Let's simplify, and assume the *level* of money follows a random walk. (expected money growth is always zero). p% of the time (when prices can change) money is neutral. (1-p)% of the time, money is non-neutral (for 1/(1-p) periods, on average). If we added a bond market, the real interest rate on bonds would also be affected by money shocks in those periods when money is non-neutral. There will be a negative correlation between real interest rates and real output.
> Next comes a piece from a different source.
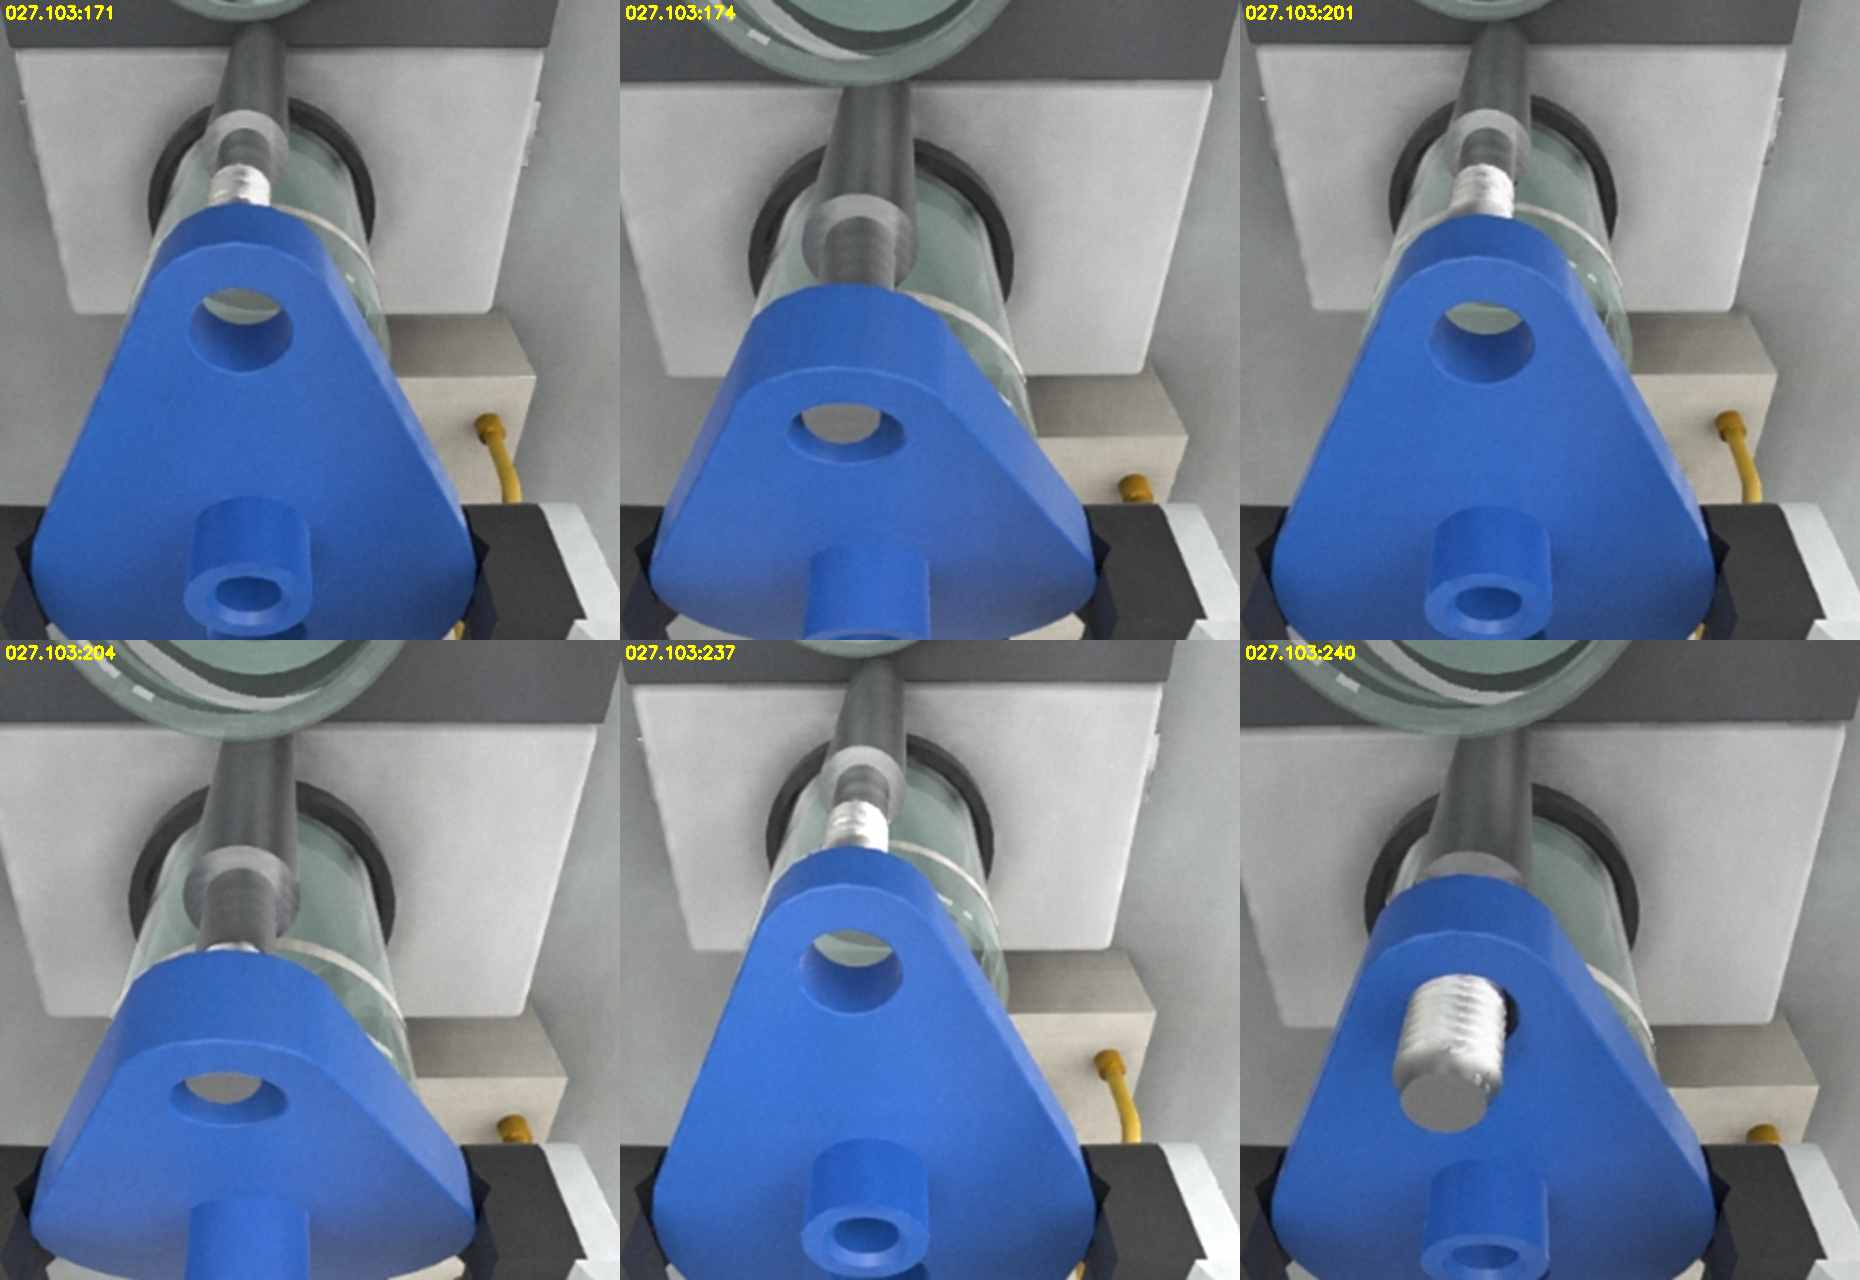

What Woodford did was say "OK, if we keep bonds in the model, but delete money from the model, we still get the same results".

Which I don't think is right.
(拙訳)
話を簡単化して、貨幣の水準がランダムウォークに従うものとしよう(貨幣の期待成長は常にゼロということである)。時間にしてp%の割合で(価格は伸縮的となって)貨幣は中立的となり、(1-p)%の割合で非中立的になるものとする。ここで債券市場を導入すれば、債券の実質金利も、貨幣が中立でない期間は、貨幣ショックに影響を受ける。実質金利と実質産出の間には負の相関が生じる。
ウッドフォードが言っていることは、「オーケー、債券はモデルに残し、貨幣をモデルから削除したとしても、同じ結果が得られる」ということだ。
それが正しいとは思われない。

*1:やはりコメント欄に姿を見せている。

*2:ただし、前述のブログエントリにある通り、Williamson自身は、貨幣への超過需要が問題になったのは祖母の時代の流動性の罠に話であり、現在は安全資産への超過需要が問題だ、という立場を取っている。